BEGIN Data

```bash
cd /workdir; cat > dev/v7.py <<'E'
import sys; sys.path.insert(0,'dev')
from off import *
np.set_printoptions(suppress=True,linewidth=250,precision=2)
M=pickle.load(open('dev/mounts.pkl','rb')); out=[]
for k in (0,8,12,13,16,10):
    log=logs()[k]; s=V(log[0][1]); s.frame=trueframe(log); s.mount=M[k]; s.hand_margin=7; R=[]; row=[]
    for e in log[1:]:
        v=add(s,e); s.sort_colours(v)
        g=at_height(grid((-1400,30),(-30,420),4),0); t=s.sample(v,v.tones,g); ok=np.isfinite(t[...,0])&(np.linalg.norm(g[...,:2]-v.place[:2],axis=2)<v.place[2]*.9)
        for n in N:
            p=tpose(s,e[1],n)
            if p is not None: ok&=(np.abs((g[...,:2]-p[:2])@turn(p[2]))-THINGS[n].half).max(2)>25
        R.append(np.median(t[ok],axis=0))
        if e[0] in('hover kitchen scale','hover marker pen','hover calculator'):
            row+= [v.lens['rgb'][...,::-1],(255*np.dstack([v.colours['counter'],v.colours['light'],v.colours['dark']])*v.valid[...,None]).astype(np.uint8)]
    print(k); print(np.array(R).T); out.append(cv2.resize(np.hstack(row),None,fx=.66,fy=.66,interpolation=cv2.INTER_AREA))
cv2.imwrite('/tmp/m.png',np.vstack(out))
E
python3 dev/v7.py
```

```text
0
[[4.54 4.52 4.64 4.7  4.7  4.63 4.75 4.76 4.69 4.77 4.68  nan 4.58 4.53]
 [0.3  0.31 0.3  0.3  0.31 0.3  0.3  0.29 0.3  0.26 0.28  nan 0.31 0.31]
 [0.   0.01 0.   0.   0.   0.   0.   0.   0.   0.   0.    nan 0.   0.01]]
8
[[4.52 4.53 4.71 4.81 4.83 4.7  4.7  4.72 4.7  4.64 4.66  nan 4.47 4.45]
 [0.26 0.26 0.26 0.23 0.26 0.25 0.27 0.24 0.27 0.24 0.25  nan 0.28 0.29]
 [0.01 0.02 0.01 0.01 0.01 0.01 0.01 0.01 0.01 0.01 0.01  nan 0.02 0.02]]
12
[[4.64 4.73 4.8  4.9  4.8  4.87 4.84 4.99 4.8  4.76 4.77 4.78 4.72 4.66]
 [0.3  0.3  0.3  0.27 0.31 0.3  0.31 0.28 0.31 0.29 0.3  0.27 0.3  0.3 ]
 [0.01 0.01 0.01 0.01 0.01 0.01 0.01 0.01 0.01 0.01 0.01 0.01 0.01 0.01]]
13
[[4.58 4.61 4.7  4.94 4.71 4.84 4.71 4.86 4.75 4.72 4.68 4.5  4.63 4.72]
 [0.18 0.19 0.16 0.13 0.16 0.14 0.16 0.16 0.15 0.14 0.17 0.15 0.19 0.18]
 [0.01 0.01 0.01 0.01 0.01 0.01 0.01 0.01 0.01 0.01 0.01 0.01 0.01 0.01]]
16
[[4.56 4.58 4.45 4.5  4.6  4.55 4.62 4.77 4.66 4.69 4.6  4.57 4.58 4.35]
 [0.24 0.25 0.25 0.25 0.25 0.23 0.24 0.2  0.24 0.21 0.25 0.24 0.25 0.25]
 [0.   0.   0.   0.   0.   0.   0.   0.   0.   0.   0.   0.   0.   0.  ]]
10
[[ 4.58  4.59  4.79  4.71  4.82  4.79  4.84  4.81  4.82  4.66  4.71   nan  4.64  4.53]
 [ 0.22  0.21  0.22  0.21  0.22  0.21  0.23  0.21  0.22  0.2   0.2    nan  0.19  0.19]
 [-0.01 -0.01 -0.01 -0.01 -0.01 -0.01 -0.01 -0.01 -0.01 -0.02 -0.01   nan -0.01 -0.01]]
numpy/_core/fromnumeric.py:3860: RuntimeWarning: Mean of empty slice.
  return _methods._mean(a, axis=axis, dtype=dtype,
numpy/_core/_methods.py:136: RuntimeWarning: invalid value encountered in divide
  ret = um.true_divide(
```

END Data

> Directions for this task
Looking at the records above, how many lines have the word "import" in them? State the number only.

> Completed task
2